The impossible man in the fedora begins to thin and lengthen.
The doe catches the movement.
Just before the shadow touches a front hoof, she twists and trots away across the lane and into the grass and ferns beneath the oaks beyond.
Shadow man snaps back to his original form.
I tell myself he was always that way, always part of the Japanese Maple mixing shade with Blue Zephyr.
Shadow asks, "You going to open the gate?"
Annoyed he thought I might forget, and a little scared that I'm annoyed by a shadow, I slip quickly along the fence, unlatch the gate, and let it swing wide.
Shadow says, "You still haven't fixed the balance on that gate."
"I'll get to it," I say.
He says, "Five years isn't just procrastination."
The fawns skitter along the fence to the gate.
Their mother dances back from the lane to the undergrowth of the oak greenspace then back to the lane.
Her children see her and bolt. All three bound away across fern and grass beneath the shading arms of old oaks.
"Now would be good," Shadow says. "You're out. The gate's open. The weather is fine."
"Have you always been here?"
"Maybe you're just lazy."
"Avoiding the question?"
The shadow shifts a little, and I tell myself the breeze has picked up and rustled the maple leaves and spruce needles.
Shadow says, "I used to live under your bed."
"Shit."
"That's a hell of a thank you."
He did help. I judged him, and he didn't get angry or show any resentment. Surely, even a two-dimensional hallucination could feel hurt by contempt and condescension. I owed him. He stepped up in spite of me. I give him a quiet "Thanks. I appreciate the assist."
"No worries."
I feel like I should stay and talk, but I want to go back in the house, back to normal. I want to return to the living room and a TV that talks but never speaks to me.
A long, awkward moment translates itself into a hesitant invitation. "You want to come in and watch some TV?" I ask.
"It won't get the fence fixed."
"No," I say. "It won't."
"And there's laundry to do, dishes, a garage that needs cleaning."
"Jesus," I say. "I'll get to those--"
"You haven't paid your mortgage or your electric bill."
"What are you, the ghost of unfinished lists?"

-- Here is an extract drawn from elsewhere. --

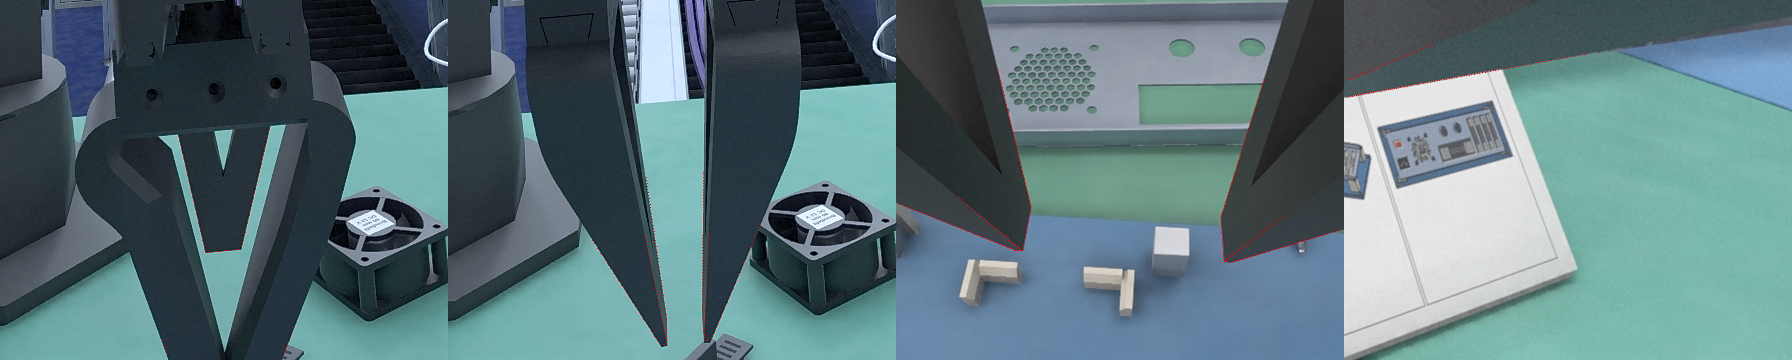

He says, "Monster noises under the bed don't scare you anymore."
He's right, and I know him. I'm older now, but he's always been with me. I've worked my whole life to build the courage to face him, to learn the skills that will gain his praise. He has aged along with me, and he still terrifies me.
With some pride, he says, "You know me now."
I do, and there's no place I can hide from him.